В ноябре мне позвонил доктор Манн и проинформировал, что, пока я на неделю ездил на конференцию в Хьюстон, Эрик Кеннон выкидывал номера; что необходимо увеличить ему дозу препаратов (транквилизаторов), и не буду ли я так любезен специально приехать в больницу и как можно скорее с ним встретиться. Эрика, возможно, придется перевести в другое заведение. Сидя в своем временном офисе на Острове, я прочел отчет старшего санитара Херби Фламма об Эрике Кенноне. В нем была своего рода мощь прозаика, которую Генри Джеймс искал пятьдесят лет и не нашел:
Необходимо доложить, что пациент Эрик Кеннон — смутьян. В моей жизни было немного пациентов, которых я отнес бы к этой категории, но этот таков. Кеннон — сознательно злостный смутьян. Он беспокоит других пациентов. Хотя я всегда считал это отделение одним из самых спокойных [sic] на острове, с того времени, как он появился, тут один шум и беспорядок. У пациентов, молчавших годами, теперь не закрывается рот. Пациенты, стоявшие всегда в одном и том же углу, теперь играют стульями в «бросай-лови». Многие пациенты поют и смеются. Это беспокоит пациентов, которым необходим покой и тишина, чтобы поправиться. Кто-то постоянно ломает телевизор. Я думаю, м-р Кеннон шизофреник. Временами он бродит по отделению милый и тихий, словно пребывает в мире грез, а иногда он сует свой нос повсюду и шипит, как змея, на меня и на пациентов, будто он тут в палате главный, а не я.
К несчастью, у него есть последователи. Многие пациенты стали отказываться от успокоительного. Некоторые не посещают механическую мастерскую для производственной терапии. Двое пациентов, прикованных к креслу-каталке, делают вид, будто могут ходить. Пациенты проявляют неуважение к больничной пище. Когда один мужчина болел желудком, другой пациент начал есть его рвоту, заявляя, что так гораздо вкуснее. У нас в отделении нет достаточного количества палат строгого режима. Также пациенты, которые отказываются принимать успокоительное или не проглатывают его, не прекращают петь и смеяться, когда мы вежливо их просим. Неуважение повсюду. У меня иногда возникает чувство, что меня в отделении не существует. Я имею в виду, никто больше не обращает на меня внимания. Мои санитары часто испытывают искушение применить к пациентам физическую силу, но я напоминаю им о клятве Гиппократа. Ночью пациенты не желают оставаться в постели. Они ведут разговоры друг с другом. Собрания, я думаю. Они шепчутся. Не знаю, есть ли против этого правило, но рекомендую это правило ввести. Шептаться даже хуже, чем петь.
Мы отправили несколько его последователей в отделение У [отделение для буйных], но пациент Кеннон хитер. Он никогда ничего не делает сам. Думаю, он распространяет в отделении нелегальные наркотики, но мы ничего не нашли. Он никогда ничего не делает, а всё происходит.

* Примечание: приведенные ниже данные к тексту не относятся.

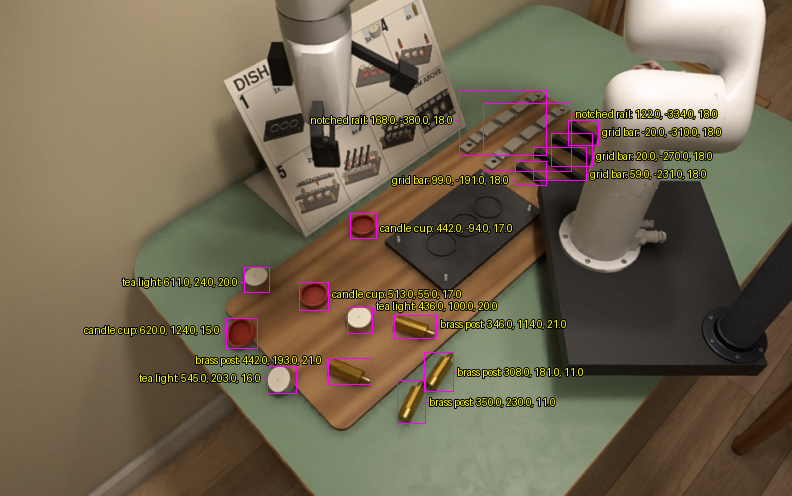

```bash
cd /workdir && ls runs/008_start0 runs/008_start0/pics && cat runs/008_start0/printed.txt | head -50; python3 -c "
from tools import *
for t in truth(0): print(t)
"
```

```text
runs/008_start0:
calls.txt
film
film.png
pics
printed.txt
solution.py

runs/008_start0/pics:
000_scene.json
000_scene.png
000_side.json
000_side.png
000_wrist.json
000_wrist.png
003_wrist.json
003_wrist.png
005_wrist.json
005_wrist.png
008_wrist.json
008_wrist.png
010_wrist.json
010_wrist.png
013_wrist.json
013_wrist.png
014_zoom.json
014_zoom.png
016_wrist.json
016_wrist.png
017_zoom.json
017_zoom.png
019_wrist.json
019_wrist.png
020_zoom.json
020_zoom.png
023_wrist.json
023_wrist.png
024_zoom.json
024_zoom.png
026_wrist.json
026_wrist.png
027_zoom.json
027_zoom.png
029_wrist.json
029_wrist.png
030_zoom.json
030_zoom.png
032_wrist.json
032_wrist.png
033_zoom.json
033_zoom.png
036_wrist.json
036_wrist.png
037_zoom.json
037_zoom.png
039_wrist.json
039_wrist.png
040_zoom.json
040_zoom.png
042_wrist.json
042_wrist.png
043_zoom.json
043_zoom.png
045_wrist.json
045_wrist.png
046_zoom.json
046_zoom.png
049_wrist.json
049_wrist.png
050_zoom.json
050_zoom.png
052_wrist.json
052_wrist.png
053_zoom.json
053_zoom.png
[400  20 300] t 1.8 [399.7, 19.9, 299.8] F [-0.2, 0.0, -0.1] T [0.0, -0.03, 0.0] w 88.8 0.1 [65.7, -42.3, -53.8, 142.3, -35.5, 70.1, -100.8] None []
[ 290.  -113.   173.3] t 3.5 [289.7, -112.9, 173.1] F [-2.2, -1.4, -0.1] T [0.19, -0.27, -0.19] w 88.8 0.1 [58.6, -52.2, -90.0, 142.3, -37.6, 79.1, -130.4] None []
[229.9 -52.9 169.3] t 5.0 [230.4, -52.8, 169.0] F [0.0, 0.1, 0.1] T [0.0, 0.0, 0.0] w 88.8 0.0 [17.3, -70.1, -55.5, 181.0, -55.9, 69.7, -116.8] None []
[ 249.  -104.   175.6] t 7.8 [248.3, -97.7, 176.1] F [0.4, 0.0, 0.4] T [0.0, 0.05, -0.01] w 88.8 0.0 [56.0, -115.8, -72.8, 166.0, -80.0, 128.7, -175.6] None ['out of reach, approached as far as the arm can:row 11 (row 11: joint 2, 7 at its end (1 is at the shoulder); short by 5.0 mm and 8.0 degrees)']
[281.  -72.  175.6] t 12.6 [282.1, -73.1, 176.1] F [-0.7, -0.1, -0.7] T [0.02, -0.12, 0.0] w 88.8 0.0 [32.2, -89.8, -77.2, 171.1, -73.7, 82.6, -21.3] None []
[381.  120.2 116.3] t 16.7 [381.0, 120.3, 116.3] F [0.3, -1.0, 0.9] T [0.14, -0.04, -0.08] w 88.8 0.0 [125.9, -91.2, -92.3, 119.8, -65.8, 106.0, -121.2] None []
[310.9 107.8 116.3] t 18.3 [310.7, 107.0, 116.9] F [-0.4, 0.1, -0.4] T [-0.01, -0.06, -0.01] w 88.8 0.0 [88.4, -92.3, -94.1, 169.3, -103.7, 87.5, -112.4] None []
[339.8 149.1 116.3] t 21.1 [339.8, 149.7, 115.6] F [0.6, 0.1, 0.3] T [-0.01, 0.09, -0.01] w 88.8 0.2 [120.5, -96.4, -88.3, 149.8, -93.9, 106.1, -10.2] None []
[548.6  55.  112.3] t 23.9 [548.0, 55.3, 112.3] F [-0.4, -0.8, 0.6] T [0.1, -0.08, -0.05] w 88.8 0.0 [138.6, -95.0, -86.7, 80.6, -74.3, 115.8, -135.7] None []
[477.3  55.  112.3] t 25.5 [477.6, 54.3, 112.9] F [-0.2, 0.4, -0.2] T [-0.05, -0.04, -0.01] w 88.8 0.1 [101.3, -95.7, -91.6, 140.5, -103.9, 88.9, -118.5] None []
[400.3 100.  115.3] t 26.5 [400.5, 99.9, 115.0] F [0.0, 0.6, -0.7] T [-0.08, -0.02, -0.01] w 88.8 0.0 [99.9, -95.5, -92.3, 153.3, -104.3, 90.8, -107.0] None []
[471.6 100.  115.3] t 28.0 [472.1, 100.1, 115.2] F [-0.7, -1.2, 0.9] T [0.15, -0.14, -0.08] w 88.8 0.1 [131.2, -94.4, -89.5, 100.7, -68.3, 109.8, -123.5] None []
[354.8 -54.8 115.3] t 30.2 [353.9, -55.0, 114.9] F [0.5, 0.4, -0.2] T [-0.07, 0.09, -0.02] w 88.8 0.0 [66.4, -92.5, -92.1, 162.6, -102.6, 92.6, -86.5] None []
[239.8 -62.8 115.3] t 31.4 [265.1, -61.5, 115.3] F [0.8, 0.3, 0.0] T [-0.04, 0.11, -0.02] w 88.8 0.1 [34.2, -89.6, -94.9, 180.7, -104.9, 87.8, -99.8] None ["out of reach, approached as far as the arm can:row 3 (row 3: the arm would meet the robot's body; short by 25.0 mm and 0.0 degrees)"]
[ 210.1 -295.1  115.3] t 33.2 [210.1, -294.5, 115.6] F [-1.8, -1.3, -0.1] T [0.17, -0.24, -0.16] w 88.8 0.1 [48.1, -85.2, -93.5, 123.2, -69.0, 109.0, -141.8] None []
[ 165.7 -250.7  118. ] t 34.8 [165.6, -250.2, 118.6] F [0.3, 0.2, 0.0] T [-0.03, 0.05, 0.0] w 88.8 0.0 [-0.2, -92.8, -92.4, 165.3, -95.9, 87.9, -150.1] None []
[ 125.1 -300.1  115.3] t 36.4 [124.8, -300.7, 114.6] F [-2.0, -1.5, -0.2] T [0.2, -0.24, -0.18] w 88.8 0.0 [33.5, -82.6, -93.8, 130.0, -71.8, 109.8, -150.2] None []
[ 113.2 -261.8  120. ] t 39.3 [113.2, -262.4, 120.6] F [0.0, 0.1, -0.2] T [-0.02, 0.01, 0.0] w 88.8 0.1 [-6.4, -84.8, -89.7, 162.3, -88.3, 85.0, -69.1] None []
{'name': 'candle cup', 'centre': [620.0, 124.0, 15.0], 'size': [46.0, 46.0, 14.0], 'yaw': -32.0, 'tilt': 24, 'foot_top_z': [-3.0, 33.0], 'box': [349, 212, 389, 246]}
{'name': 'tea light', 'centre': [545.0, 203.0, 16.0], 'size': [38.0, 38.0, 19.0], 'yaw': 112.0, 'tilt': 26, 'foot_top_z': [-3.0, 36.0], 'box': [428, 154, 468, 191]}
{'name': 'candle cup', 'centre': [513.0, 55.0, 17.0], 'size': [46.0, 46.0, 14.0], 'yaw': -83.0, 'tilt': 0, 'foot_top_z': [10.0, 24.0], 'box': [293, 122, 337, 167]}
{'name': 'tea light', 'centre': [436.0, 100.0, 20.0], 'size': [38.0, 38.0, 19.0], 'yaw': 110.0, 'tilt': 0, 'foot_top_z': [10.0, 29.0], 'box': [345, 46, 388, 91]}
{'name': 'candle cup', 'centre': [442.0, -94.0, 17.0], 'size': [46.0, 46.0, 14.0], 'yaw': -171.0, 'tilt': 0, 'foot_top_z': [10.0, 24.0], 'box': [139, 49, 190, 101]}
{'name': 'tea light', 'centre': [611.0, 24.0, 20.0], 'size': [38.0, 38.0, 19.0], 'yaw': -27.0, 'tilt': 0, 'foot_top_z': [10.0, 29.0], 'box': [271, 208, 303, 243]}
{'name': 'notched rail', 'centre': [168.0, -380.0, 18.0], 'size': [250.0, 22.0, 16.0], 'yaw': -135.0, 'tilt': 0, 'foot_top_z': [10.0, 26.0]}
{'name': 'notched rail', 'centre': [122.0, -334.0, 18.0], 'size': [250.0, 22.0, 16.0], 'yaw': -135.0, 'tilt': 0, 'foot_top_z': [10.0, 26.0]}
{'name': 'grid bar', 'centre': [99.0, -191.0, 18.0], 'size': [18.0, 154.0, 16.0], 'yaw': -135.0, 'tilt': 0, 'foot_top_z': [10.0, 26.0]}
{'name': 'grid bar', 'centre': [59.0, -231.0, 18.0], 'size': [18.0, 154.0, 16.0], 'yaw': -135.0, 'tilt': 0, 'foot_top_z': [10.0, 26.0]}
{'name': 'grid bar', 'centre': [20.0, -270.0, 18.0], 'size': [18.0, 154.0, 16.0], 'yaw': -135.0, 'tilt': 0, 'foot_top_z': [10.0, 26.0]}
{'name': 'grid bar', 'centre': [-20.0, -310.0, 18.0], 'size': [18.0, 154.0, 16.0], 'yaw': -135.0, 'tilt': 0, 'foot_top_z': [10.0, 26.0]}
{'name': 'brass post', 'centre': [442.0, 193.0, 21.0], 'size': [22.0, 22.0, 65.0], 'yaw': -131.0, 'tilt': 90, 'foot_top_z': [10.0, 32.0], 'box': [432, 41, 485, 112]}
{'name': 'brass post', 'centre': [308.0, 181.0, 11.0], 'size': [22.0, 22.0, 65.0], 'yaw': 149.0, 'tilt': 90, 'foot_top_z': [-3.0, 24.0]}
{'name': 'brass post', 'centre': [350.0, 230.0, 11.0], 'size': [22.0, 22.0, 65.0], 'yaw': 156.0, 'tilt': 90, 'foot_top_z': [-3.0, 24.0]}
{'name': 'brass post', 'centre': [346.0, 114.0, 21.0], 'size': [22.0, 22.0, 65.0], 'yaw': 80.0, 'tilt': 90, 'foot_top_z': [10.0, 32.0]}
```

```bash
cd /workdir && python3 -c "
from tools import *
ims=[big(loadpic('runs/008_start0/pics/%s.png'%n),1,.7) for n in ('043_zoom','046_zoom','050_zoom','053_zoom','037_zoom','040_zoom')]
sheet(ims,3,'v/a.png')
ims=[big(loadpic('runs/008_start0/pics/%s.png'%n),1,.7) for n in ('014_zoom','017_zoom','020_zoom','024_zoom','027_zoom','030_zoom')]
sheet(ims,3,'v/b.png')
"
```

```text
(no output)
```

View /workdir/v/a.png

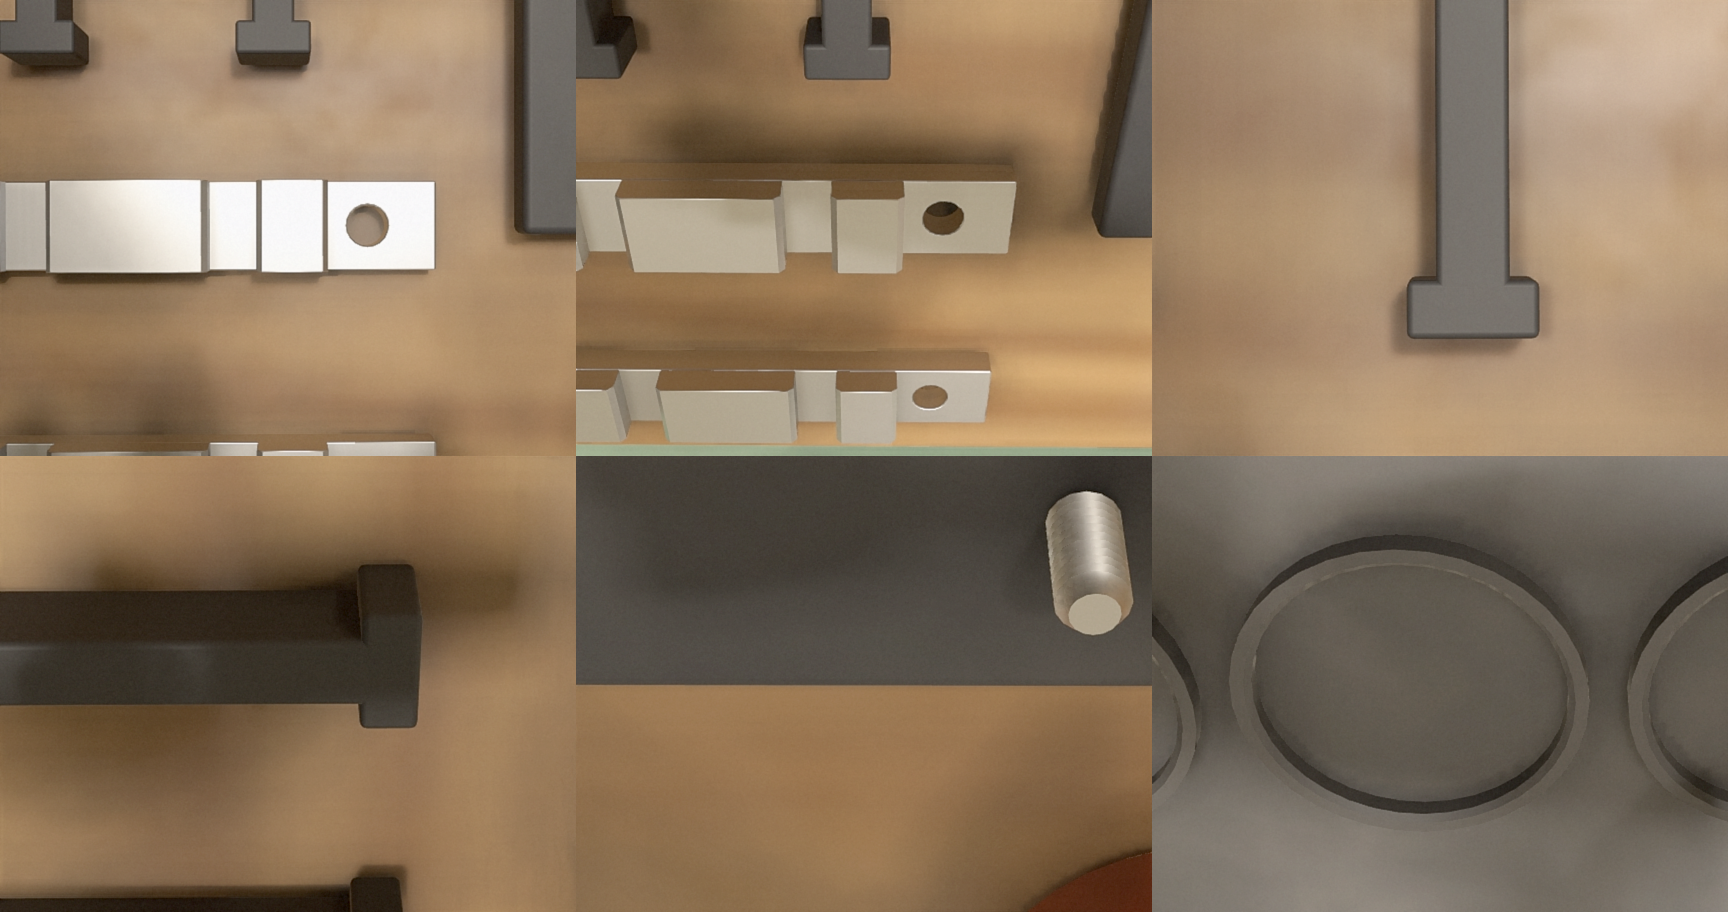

Я должен об этом доложить. Это серьезно. 10 сентября, в 14:30 в большом зале прямо перед сломанным и безжизненным телевизором большая группа пациентов начала обниматься. Обнявшись, они образовали круг и начали то ли мычать, то ли стонать. Они продолжали сходиться все ближе, мычать и раскачиваться или вибрировать, как гигантская медуза или человеческое сердце, причем среди них были одни мужчины. Они проделывали все это, и санитар Р. Смит попытался прекратить безобразие, но они держались друг за друга очень крепко. Я тоже попробовал разорвать их круг настолько мягко, насколько мог, но тут он сам внезапно разомкнулся, и двое мужчин схватили меня и против всей моей воли втащили в этот ужасный круг. Я не могу найти слов, чтобы выразить, как это было отвратительно.
Пациенты не выказывали никакого уважения и продолжали незаконно обниматься, пока четверо санитаров из отделения Т плюс Р. Смит не спасли меня, разорвав круг настолько мягко, насколько могли, к несчастью, случайно сломав мне руку (думаю, нижняя малая большеберцовая).
Это событие типично для дурной обстановки, которая установилась в нашем отделении с того времени, как появился пациент Кеннон. Он был в том круге, но, поскольку их там было восемь человек, доктор Венер сказал, что мы не можем отправить их всех в отделение У. С технической точки зрения, правила не запрещают обниматься, что опять-таки указывает на необходимость продумать этот вопрос.
Парень никогда со мной не говорит. Но я слышу. У меня есть друзья среди пациентов. Они говорят, что он против психиатрических больниц. Вам следует это знать. Они говорят, что он зачинщик всех беспорядков. Что он пытается сделать всех пациентов счастливыми, и так, чтобы они не обращали внимания на нас. Они говорят, что он говорит, что пациенты должны захватить власть в больнице. Что он говорит, что даже если он их покинет, то вернется снова. Вот что говорят пациенты, мои друзья.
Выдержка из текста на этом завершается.